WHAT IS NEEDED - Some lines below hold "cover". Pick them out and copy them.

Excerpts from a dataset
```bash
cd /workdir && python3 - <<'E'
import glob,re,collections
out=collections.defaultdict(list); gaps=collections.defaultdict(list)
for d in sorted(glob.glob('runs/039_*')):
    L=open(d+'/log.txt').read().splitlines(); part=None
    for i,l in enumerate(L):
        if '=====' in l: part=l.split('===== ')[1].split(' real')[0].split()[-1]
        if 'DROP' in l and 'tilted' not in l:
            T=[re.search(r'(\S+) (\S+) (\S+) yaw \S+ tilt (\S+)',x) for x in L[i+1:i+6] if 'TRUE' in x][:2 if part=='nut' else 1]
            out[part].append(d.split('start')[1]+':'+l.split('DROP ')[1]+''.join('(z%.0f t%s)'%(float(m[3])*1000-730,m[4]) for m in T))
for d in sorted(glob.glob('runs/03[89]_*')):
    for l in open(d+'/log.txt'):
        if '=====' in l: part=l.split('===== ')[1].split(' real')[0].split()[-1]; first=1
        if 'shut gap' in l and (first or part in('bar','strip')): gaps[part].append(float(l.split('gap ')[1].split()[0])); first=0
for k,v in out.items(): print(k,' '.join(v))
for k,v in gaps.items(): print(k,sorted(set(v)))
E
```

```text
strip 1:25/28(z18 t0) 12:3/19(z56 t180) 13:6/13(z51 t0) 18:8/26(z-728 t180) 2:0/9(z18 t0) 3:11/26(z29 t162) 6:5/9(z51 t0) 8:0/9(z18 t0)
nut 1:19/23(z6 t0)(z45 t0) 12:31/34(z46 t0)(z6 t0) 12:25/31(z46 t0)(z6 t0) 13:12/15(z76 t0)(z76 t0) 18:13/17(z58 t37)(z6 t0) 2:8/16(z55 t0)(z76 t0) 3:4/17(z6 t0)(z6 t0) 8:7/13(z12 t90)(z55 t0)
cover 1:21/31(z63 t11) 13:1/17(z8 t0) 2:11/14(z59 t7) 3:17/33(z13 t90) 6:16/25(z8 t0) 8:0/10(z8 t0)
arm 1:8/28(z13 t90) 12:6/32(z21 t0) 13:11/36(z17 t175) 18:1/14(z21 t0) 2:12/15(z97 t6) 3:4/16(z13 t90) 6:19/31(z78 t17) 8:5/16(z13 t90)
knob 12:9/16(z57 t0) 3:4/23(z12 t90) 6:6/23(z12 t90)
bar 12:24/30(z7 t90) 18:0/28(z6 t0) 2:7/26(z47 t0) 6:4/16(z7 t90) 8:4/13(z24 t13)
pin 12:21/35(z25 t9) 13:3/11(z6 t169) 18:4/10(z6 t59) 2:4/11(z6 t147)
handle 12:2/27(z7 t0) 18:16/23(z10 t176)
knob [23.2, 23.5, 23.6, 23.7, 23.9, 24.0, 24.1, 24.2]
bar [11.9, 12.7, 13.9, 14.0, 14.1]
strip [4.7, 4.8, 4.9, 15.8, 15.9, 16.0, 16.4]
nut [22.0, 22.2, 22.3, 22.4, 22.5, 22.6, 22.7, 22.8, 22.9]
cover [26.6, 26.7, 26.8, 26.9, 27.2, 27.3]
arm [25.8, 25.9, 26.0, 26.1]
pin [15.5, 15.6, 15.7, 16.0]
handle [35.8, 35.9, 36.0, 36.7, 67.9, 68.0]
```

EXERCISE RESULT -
cover 1:21/31(z63 t11) 13:1/17(z8 t0) 2:11/14(z59 t7) 3:17/33(z13 t90) 6:16/25(z8 t0) 8:0/10(z8 t0)
cover [26.6, 26.7, 26.8, 26.9, 27.2, 27.3]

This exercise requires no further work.